As America Wakes to Climate Impacts, Trump Sets Up “Gravity Denier” Panel

February 25, 2019

A climate denial crock of so, so, many weeks ago blooms afresh.

The ever-repeating idea that “real” scientists are not being heard, or drowned out in the global plot by evil UN conspirators. Plays good for paranoid old folks, I guess – but it’s run its course. The proof?

Washington Post:

The White House plans to create an ad hoc group of select federal scientists to reassess the government’s analysis of climate science and counter conclusions that the continued burning of fossil fuels is harming the planet, according to three senior administration officials.

The National Security Council initiative would include scientists who question the severity of climate impacts and the extent to which humans contribute to the problem, according to these individuals, who asked for anonymity to discuss internal deliberations.

The group would not be subject to the same level of public disclosure as a formal advisory committee.

The move would represent the Trump administration’s most forceful effort to date to challenge the scientific consensus that greenhouse gas emissions are helping drive global warming and that the world could face dire consequences unless countries curb their carbon output over the next few decades.


We’re at the beginning of a make-or-break period to confront global warming.

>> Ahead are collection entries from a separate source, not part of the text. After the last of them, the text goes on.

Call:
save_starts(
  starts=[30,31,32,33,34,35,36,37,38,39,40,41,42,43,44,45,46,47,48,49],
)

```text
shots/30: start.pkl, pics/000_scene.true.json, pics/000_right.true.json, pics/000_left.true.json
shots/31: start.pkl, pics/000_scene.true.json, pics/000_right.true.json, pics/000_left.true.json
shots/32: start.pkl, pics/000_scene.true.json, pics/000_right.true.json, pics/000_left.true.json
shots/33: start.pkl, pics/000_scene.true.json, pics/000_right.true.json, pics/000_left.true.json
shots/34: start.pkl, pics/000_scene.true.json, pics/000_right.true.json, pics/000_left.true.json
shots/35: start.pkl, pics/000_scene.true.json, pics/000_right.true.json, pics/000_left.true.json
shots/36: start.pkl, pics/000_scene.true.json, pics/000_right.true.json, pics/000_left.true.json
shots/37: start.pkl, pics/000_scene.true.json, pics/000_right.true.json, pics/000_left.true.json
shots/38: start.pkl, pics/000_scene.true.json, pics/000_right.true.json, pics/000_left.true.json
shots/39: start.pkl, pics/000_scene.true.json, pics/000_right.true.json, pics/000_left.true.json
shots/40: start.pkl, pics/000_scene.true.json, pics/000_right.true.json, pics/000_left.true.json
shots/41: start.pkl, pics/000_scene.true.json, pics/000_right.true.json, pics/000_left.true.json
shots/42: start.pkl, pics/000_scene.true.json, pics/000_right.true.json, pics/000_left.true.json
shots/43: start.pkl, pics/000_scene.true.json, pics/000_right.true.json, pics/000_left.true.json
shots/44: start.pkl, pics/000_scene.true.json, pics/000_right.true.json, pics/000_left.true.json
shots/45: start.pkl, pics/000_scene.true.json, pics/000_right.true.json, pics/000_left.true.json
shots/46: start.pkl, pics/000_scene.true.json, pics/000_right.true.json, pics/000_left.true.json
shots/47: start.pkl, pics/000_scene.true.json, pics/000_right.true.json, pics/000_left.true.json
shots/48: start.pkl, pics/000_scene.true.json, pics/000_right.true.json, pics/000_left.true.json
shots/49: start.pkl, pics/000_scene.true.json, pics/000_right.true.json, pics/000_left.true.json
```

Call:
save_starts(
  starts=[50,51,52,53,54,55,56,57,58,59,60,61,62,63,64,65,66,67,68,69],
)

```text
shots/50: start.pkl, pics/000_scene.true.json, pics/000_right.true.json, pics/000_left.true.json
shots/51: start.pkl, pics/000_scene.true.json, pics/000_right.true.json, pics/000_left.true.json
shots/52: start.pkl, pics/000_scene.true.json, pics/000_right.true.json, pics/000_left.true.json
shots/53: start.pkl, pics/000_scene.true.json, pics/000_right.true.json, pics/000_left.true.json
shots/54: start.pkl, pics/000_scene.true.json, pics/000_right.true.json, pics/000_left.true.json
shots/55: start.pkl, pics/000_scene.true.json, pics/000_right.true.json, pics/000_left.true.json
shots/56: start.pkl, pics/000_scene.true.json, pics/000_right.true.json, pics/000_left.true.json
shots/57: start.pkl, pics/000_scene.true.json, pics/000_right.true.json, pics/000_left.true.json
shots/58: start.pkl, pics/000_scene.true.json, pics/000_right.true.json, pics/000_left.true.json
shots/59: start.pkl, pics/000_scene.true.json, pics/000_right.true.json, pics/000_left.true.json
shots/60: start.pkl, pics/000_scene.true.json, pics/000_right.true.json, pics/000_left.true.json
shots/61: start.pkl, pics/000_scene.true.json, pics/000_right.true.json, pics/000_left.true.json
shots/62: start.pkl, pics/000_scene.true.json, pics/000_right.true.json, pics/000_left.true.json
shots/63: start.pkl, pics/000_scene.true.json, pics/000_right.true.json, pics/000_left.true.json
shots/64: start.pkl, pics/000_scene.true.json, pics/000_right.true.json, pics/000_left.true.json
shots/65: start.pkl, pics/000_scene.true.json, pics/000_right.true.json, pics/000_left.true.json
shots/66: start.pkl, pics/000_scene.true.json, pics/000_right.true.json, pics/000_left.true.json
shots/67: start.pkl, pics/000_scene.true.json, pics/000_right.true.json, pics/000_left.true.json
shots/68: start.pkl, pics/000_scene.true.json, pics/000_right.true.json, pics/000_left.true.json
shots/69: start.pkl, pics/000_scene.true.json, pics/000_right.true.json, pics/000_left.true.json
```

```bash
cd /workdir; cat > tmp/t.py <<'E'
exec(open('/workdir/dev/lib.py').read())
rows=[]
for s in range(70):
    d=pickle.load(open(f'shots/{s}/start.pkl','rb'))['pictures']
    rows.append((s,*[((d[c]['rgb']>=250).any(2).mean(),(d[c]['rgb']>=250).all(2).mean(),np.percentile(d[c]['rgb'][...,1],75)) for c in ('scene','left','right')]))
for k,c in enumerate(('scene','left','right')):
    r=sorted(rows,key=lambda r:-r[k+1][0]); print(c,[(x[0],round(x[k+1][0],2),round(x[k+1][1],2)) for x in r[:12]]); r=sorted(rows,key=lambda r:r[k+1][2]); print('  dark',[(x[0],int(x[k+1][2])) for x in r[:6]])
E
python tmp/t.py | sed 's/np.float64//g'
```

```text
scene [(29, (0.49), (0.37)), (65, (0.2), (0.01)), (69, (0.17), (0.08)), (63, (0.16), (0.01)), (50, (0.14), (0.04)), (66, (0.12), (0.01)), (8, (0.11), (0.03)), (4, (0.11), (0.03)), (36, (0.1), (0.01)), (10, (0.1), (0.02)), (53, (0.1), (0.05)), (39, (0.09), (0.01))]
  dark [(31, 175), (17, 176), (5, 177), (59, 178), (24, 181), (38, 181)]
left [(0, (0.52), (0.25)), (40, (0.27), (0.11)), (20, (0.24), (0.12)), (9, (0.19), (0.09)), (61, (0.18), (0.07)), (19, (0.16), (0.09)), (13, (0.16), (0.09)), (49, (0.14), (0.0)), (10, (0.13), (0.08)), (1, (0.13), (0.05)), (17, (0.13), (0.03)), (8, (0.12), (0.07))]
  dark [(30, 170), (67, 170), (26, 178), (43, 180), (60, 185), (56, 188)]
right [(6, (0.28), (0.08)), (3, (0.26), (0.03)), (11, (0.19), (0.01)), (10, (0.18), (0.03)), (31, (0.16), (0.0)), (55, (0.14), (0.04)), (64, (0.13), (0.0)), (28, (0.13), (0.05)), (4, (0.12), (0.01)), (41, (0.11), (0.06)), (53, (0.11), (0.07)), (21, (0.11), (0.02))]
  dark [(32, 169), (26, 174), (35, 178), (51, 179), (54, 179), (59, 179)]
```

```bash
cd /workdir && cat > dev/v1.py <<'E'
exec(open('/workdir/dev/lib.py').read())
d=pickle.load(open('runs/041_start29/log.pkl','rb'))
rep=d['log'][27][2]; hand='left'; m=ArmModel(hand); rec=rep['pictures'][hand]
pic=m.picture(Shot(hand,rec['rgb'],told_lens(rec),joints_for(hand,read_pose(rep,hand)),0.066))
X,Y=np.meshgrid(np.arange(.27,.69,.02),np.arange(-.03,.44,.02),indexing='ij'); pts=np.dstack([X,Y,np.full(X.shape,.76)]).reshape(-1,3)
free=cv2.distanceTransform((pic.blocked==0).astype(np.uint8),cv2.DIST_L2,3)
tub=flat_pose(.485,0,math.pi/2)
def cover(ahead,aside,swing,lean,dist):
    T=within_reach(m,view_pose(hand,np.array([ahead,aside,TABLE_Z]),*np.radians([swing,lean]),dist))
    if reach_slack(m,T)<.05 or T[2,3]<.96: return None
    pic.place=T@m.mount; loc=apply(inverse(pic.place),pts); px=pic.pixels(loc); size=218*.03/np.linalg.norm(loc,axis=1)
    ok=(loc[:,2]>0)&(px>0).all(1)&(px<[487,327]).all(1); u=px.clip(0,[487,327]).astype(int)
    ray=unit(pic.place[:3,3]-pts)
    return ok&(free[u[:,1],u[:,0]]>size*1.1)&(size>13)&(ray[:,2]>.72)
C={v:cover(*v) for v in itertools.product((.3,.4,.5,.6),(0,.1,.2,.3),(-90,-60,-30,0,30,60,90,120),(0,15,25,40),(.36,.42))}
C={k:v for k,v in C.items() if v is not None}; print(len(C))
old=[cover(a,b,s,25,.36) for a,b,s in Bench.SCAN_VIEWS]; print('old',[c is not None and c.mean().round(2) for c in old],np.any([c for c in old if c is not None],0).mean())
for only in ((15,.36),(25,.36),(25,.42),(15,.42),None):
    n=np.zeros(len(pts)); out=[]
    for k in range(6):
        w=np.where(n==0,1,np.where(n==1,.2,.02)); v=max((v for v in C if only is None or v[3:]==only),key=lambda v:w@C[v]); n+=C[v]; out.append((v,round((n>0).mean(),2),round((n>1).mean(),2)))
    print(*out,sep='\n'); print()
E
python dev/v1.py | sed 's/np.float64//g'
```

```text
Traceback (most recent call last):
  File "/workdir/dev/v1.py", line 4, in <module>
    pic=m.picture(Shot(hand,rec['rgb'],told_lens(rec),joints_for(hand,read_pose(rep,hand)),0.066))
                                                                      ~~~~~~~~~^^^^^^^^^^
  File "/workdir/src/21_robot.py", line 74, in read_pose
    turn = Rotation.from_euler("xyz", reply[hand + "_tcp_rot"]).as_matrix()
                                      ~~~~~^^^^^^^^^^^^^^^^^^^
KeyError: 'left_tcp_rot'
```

A combination of forces, from dire scientific reports to extreme weather events, have crystallized a movement to action.

The big picture: A rare convergence of science that reveals the urgency of the problem; extreme events that highlight threats almost nationwide; and shifting public views that are fueling support for stronger policies, scientists and polling experts say.

In the past 2 years, a spate of dire scientific reports have been published, each of which has hammered home the urgency of acting on this issue.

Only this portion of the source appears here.